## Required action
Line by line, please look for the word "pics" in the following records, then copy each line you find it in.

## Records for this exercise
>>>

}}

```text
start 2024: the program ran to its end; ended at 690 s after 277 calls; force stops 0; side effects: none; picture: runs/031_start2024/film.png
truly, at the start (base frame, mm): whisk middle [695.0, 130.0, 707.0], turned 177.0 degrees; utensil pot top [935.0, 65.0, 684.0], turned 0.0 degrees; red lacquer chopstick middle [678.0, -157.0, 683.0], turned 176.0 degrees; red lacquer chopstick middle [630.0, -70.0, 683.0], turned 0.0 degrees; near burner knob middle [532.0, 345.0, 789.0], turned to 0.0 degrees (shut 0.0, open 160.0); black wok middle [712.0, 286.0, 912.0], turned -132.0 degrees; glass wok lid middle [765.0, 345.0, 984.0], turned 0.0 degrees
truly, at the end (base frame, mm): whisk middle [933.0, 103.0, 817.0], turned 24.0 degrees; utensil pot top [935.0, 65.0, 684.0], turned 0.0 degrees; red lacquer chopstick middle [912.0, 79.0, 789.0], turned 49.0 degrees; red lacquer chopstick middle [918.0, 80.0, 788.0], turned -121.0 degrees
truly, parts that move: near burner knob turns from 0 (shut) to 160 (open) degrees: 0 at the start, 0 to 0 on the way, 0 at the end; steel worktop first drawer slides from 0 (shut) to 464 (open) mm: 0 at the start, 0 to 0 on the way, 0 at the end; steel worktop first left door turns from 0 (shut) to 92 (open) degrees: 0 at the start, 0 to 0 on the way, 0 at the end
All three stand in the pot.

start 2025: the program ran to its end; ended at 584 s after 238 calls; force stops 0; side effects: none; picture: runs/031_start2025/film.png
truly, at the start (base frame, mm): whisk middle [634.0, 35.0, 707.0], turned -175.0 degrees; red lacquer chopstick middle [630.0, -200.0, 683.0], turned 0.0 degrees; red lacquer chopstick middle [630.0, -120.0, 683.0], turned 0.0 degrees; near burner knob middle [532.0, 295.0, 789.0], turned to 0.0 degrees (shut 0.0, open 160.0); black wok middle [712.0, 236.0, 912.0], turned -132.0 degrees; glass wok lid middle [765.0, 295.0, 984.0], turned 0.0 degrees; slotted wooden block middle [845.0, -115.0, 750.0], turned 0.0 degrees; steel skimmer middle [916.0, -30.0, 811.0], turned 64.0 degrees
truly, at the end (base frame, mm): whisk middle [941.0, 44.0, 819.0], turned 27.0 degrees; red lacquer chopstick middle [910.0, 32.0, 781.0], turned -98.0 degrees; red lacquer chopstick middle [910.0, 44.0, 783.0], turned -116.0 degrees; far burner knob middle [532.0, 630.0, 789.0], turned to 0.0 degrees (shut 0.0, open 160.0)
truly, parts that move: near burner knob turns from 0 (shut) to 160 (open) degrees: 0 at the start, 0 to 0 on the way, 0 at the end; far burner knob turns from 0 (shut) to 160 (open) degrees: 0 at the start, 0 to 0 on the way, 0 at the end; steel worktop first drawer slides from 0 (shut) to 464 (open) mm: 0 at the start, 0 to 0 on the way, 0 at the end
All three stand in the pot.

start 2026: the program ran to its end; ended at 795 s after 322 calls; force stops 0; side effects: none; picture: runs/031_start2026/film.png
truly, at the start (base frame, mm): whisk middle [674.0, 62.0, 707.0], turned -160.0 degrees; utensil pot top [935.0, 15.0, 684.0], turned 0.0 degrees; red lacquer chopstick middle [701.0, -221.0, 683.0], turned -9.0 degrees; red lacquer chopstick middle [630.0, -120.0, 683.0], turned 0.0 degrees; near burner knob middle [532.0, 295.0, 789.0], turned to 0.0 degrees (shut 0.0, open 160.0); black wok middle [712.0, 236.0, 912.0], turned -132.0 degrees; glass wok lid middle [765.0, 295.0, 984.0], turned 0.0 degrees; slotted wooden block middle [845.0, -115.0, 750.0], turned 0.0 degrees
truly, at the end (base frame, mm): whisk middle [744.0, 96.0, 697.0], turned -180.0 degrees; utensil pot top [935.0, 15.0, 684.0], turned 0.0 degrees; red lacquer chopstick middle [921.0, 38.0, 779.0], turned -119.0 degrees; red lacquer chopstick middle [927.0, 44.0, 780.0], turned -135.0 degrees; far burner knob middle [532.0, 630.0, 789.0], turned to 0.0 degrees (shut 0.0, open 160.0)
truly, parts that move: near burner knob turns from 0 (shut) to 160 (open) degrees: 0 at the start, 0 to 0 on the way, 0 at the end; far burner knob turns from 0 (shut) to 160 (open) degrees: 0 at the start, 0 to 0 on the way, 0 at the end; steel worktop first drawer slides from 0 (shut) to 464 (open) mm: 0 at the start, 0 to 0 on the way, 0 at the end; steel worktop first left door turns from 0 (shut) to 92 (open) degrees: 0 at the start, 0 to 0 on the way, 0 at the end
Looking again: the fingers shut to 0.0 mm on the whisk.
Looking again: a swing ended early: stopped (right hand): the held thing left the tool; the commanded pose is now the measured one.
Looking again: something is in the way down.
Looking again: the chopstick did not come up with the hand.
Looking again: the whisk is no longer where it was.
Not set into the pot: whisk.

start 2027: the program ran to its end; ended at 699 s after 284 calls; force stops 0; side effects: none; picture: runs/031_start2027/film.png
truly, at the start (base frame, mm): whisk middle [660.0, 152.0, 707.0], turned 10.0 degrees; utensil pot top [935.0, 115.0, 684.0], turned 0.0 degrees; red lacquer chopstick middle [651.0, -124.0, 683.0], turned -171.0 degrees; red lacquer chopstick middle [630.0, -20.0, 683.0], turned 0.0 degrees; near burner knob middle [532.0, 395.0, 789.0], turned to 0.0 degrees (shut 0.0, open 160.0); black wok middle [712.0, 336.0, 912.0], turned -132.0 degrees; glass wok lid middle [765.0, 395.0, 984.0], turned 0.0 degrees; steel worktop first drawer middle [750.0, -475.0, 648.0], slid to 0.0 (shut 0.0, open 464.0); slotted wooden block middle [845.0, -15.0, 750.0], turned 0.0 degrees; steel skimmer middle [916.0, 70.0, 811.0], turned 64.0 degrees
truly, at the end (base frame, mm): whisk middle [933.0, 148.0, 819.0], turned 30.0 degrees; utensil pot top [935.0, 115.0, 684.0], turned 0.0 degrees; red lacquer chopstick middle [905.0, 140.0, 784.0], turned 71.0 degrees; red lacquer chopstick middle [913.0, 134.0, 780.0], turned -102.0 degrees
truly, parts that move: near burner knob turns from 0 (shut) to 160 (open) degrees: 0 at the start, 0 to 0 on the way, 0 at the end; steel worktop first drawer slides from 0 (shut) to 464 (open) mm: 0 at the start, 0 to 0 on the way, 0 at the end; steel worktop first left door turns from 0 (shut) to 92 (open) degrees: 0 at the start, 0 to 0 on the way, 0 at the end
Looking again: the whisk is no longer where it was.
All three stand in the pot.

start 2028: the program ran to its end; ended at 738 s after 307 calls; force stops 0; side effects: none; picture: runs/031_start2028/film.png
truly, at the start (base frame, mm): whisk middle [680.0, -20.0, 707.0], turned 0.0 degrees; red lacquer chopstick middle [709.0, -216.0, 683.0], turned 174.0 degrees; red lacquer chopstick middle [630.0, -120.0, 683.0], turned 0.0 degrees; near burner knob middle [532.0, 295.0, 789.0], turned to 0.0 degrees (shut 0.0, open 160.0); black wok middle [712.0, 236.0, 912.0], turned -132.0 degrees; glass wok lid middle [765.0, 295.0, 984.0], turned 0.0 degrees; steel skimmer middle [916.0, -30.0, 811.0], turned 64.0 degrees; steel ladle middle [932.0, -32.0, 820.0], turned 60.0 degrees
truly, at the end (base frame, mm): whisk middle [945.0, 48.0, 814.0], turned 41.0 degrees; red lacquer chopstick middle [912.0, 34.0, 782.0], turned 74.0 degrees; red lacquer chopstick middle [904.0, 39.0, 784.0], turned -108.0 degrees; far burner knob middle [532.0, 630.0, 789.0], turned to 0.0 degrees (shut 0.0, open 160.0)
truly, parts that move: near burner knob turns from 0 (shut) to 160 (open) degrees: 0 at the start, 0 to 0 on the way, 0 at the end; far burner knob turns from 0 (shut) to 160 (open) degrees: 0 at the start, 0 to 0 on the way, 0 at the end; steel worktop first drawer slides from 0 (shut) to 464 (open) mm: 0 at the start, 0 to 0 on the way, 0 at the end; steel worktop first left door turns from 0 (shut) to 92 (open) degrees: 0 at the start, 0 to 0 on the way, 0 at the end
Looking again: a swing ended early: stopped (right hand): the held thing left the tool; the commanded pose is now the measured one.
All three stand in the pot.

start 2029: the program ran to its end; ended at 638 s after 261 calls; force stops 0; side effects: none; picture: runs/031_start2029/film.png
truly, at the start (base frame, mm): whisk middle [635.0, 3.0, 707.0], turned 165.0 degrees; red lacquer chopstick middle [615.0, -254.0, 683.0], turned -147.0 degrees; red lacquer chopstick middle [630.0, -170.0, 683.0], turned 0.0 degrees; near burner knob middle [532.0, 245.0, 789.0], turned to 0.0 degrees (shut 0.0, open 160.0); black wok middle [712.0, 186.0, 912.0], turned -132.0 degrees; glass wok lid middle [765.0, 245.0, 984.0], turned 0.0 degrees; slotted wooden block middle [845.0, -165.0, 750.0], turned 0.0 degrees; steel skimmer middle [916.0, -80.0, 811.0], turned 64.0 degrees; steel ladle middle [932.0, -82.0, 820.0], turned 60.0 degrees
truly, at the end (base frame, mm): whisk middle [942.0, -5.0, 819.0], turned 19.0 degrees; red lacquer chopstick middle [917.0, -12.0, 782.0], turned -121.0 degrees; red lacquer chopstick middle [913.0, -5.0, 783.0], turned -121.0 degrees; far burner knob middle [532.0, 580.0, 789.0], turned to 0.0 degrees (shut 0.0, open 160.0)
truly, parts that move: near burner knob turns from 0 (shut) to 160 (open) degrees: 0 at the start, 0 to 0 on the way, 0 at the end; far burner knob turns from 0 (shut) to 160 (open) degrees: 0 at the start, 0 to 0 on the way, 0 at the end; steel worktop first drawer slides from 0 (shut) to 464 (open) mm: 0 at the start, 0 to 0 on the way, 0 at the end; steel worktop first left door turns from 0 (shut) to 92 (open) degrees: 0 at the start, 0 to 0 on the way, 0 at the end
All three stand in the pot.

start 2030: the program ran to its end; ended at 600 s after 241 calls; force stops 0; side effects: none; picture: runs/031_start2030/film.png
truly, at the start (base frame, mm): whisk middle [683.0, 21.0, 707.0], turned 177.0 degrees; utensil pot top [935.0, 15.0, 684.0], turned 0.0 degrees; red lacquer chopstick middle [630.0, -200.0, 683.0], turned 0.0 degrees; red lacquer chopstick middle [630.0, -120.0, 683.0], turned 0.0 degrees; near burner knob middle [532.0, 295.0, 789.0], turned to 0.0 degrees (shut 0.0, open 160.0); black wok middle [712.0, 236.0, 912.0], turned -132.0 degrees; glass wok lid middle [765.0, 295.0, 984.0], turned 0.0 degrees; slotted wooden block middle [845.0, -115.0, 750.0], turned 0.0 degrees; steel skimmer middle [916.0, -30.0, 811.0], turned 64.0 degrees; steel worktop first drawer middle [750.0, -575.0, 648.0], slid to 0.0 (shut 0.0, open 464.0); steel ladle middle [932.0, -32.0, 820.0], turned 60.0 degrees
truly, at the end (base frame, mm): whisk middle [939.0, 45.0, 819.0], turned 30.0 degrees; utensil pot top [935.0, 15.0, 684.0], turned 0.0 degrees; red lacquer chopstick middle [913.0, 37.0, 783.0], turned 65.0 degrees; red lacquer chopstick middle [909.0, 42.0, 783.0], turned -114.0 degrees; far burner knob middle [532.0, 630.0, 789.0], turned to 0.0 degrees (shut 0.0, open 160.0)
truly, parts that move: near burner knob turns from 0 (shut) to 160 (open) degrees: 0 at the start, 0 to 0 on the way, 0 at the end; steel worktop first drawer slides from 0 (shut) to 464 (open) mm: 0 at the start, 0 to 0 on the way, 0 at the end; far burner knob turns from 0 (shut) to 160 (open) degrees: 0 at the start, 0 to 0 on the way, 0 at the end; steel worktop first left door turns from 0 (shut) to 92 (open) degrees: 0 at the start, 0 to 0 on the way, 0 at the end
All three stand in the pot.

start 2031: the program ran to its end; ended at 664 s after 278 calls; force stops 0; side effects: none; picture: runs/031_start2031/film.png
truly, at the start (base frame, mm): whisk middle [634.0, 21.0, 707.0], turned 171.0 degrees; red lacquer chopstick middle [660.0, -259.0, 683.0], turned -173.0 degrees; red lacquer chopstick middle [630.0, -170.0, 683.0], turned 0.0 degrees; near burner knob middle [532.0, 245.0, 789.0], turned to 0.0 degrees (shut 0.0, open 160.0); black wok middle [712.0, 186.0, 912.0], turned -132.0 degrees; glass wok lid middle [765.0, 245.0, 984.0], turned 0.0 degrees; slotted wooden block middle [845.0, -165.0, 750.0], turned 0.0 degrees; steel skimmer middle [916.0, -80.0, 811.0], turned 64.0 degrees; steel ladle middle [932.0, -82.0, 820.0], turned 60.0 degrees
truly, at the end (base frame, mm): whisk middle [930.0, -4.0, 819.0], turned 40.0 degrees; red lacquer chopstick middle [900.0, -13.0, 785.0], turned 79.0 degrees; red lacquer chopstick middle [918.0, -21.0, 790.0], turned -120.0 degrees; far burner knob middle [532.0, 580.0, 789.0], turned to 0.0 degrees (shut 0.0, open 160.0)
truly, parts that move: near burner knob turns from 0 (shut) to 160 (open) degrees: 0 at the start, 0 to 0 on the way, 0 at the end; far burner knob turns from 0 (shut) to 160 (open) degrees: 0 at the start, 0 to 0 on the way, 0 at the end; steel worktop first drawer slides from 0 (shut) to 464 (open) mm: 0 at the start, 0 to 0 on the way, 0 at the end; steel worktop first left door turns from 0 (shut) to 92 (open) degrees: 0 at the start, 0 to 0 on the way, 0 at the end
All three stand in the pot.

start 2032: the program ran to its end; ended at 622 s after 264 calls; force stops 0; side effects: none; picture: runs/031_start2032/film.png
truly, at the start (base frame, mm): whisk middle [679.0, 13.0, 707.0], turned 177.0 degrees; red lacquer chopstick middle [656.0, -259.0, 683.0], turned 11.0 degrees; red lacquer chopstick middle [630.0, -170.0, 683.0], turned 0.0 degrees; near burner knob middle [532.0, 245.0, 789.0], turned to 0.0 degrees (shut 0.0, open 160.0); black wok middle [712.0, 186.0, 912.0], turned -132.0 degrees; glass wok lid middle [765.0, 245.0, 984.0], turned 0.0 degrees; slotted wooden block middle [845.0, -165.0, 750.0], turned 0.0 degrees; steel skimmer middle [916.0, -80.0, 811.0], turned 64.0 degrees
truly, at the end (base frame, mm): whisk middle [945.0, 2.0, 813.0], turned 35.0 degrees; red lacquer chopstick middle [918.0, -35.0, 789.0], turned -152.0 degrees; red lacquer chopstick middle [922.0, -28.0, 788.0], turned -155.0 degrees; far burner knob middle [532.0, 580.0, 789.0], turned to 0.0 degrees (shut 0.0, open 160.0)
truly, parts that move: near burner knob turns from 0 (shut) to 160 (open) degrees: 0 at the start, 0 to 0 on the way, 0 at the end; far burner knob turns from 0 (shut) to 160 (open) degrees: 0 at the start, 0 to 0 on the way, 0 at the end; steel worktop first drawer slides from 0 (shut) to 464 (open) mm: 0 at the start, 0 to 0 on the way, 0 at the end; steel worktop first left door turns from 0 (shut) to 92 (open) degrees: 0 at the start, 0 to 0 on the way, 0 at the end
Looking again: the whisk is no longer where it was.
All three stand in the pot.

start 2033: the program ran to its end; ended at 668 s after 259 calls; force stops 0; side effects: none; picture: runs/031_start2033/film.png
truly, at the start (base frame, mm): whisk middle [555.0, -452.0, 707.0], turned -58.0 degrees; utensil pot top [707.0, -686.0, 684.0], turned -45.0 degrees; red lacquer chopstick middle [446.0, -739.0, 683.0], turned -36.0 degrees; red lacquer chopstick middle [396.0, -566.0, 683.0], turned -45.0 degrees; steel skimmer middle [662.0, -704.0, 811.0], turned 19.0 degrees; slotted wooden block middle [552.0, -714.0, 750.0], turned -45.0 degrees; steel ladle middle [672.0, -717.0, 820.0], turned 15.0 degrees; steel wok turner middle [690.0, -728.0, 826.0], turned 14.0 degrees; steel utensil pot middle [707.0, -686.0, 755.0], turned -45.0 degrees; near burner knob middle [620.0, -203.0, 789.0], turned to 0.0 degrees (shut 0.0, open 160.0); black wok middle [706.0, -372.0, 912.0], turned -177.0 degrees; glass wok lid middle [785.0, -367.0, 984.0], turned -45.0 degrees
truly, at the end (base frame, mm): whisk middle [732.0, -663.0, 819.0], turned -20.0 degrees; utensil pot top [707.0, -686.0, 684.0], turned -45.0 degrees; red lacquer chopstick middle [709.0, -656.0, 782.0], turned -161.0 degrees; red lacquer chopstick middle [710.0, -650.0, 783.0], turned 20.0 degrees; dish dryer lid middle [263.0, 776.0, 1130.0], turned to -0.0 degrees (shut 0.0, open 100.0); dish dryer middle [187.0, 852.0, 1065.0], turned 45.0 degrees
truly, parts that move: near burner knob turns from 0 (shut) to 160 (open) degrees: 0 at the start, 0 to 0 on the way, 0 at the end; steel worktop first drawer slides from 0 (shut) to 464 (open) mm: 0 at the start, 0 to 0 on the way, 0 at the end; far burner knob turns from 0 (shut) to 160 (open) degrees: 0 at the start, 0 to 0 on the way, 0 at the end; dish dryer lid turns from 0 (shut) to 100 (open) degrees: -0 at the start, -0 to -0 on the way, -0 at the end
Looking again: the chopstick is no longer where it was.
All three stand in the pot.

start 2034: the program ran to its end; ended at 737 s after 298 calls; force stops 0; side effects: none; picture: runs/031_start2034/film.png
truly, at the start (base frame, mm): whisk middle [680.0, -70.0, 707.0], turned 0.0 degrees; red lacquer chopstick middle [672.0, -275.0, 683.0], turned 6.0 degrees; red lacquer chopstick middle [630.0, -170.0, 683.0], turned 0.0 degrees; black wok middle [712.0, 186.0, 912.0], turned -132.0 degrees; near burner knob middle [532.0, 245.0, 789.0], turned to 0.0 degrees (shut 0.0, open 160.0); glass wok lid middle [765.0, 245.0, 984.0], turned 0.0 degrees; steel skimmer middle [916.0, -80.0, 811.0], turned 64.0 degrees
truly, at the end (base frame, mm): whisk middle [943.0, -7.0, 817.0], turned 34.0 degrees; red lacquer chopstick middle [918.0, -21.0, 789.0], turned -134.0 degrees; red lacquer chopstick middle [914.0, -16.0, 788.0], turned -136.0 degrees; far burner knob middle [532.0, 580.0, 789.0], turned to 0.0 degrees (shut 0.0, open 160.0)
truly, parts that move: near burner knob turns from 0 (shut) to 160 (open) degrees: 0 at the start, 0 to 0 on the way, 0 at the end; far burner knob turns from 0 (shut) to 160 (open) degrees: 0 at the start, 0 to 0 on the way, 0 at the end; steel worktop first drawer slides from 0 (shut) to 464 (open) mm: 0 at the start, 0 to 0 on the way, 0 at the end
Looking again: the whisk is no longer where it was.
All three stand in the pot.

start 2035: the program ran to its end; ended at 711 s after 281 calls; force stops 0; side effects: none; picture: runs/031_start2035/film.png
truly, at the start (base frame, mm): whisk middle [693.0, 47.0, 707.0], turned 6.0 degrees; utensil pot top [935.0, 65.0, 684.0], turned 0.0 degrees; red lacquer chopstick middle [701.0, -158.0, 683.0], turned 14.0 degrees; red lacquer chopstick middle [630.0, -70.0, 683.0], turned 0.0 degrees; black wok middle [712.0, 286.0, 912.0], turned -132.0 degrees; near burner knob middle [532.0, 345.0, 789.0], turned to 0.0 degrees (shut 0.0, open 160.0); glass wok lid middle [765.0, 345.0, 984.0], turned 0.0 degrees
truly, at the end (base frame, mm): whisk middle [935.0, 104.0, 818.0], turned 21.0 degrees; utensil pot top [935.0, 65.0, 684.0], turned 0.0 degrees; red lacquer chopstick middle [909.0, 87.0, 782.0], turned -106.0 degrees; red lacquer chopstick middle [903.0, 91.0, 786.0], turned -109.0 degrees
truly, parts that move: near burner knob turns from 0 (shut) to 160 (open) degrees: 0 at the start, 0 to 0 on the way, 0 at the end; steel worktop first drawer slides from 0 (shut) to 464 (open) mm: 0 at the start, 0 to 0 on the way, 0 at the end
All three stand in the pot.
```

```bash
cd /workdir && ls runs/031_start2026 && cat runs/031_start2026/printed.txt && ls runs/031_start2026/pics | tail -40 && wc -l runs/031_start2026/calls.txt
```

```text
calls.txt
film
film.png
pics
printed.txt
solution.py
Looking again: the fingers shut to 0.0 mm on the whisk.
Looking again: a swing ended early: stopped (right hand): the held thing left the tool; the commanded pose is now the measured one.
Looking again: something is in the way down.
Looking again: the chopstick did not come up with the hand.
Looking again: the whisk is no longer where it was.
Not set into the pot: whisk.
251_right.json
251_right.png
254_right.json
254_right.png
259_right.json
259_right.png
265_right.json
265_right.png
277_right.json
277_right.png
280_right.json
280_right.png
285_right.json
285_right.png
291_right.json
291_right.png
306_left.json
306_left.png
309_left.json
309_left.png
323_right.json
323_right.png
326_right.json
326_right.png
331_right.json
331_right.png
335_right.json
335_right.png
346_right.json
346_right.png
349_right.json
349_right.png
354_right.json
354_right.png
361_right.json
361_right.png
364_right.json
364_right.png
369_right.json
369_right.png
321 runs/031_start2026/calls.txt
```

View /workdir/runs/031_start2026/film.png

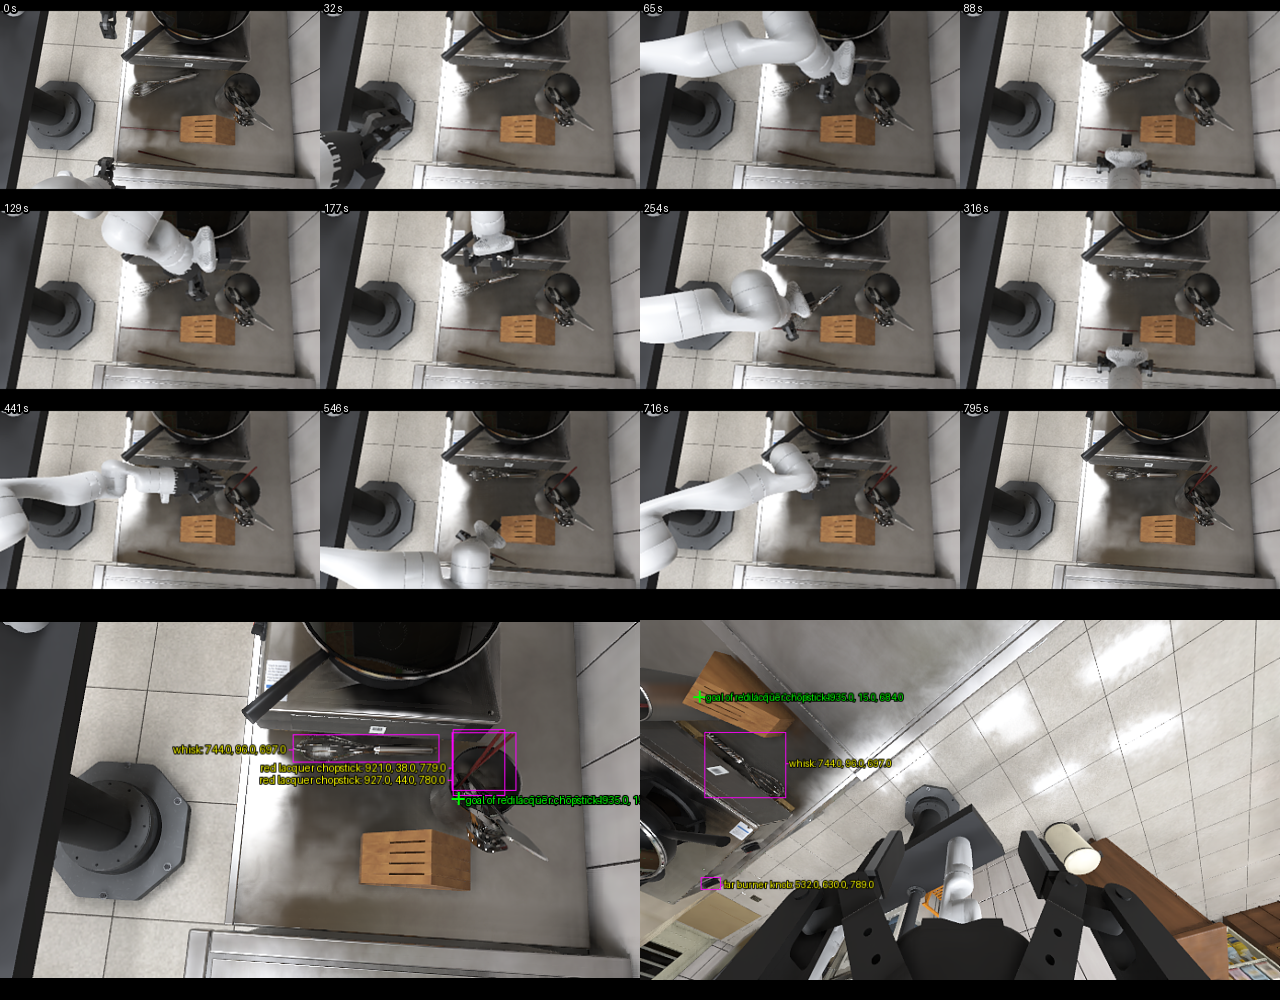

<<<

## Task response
cd /workdir && ls runs/031_start2026 && cat runs/031_start2026/printed.txt && ls runs/031_start2026/pics | tail -40 && wc -l runs/031_start2026/calls.txt
pics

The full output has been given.